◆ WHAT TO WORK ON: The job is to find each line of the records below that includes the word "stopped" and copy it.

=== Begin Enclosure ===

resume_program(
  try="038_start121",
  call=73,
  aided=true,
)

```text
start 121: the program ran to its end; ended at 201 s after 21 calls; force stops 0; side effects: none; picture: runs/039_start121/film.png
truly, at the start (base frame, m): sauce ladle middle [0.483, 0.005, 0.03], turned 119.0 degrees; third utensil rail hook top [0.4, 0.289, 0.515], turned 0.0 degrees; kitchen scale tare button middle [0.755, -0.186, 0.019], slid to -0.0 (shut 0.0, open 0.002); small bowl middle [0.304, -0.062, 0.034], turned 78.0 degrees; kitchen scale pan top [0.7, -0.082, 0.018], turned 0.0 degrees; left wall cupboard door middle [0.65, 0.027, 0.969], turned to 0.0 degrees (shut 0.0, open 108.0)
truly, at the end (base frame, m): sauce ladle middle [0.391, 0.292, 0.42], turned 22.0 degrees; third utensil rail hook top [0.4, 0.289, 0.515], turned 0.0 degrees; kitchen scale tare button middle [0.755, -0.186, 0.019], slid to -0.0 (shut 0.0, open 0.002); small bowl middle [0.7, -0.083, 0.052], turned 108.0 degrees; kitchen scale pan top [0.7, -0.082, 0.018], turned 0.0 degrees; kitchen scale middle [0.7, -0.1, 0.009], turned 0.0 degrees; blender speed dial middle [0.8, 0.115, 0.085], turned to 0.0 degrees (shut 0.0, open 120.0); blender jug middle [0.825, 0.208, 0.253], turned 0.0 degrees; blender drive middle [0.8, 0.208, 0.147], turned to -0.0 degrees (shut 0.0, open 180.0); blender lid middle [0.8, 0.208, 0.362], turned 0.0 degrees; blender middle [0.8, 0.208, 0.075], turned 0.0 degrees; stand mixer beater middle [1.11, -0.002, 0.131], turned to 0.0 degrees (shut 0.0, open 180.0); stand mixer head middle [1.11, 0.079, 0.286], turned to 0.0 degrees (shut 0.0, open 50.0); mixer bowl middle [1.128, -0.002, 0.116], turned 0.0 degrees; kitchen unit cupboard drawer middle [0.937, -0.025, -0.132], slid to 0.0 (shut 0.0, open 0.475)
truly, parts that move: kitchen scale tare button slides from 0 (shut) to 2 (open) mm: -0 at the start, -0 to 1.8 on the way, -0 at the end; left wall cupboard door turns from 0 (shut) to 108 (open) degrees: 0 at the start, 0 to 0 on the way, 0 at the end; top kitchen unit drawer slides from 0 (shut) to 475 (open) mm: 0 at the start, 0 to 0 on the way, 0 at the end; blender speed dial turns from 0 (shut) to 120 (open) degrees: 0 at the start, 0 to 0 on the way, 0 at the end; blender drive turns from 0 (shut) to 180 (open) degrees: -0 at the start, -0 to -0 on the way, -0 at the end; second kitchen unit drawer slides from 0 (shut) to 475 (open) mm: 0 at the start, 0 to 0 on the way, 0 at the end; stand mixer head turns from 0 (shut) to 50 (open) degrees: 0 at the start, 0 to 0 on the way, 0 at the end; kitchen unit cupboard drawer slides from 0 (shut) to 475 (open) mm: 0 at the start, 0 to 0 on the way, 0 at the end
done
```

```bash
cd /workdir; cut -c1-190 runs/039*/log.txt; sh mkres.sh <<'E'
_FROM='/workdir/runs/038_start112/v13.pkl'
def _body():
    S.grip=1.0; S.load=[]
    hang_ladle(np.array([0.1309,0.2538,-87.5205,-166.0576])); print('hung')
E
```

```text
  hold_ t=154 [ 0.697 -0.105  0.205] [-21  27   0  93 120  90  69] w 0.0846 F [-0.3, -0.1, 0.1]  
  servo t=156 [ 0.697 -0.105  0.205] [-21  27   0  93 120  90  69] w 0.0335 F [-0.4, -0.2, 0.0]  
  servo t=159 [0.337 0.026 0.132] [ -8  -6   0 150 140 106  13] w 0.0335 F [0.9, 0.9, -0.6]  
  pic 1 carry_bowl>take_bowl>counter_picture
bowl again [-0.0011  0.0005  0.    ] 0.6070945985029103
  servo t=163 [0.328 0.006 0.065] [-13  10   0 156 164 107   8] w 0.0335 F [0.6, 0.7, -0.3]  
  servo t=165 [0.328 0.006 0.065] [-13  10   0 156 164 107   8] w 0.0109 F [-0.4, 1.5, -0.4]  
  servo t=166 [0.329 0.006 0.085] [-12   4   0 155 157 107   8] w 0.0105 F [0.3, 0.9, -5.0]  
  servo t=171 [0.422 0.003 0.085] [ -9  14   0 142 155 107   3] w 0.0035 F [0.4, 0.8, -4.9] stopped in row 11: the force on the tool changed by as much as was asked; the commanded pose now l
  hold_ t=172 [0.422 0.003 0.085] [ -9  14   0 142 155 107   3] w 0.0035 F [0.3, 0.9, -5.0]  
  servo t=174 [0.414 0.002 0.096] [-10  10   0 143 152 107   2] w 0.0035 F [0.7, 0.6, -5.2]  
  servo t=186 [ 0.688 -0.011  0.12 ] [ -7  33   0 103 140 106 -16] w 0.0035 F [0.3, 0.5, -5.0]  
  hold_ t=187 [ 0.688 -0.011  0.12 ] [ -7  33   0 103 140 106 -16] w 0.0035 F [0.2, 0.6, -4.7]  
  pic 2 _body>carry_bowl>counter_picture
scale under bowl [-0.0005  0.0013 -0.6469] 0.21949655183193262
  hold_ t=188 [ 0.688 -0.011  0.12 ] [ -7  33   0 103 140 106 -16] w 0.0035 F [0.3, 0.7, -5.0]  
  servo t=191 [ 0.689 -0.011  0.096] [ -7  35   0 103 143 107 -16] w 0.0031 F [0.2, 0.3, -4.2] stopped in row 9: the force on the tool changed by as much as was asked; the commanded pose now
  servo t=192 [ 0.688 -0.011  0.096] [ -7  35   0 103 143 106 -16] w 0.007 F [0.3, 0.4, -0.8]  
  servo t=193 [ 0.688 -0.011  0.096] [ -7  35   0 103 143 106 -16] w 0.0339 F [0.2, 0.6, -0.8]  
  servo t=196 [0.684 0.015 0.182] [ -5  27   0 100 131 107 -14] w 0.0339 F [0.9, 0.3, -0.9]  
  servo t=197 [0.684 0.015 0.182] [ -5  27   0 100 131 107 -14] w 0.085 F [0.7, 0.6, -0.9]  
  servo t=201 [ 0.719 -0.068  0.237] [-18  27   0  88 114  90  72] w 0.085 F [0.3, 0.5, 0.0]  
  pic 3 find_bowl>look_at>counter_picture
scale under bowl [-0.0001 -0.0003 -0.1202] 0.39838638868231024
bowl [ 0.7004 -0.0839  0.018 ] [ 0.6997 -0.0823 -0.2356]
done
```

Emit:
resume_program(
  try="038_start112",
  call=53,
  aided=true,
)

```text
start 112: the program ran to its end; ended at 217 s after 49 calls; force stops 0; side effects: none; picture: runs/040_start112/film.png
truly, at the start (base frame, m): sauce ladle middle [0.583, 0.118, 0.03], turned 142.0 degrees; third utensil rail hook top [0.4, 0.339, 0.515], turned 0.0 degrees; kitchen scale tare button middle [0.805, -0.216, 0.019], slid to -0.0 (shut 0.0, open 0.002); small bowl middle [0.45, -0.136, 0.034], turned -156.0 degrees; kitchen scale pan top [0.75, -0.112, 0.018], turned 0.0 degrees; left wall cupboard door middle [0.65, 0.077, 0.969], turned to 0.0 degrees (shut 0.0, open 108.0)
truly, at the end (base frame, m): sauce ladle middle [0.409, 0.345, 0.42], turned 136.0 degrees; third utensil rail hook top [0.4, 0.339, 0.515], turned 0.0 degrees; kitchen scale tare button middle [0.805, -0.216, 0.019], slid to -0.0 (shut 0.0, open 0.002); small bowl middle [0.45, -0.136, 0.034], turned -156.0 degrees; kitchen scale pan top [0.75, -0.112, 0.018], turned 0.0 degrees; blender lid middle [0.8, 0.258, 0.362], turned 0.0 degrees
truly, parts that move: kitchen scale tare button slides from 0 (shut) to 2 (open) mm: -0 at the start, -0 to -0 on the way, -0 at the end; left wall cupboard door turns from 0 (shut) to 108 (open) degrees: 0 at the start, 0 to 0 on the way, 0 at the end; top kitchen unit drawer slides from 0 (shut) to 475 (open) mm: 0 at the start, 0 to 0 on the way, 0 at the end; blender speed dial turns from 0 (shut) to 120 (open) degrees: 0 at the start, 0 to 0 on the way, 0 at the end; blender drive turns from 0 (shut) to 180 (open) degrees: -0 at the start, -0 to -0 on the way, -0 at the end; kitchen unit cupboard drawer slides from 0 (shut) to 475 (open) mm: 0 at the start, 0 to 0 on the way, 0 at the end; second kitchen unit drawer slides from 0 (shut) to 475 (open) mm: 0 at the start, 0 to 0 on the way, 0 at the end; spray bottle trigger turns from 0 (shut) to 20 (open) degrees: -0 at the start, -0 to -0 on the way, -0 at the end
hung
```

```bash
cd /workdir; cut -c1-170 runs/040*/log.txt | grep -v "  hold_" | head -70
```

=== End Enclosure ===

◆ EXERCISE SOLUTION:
  servo t=171 [0.422 0.003 0.085] [ -9  14   0 142 155 107   3] w 0.0035 F [0.4, 0.8, -4.9] stopped in row 11: the force on the tool changed by as much as was asked; the commanded pose now l
  servo t=191 [ 0.689 -0.011  0.096] [ -7  35   0 103 143 107 -16] w 0.0031 F [0.2, 0.3, -4.2] stopped in row 9: the force on the tool changed by as much as was asked; the commanded pose now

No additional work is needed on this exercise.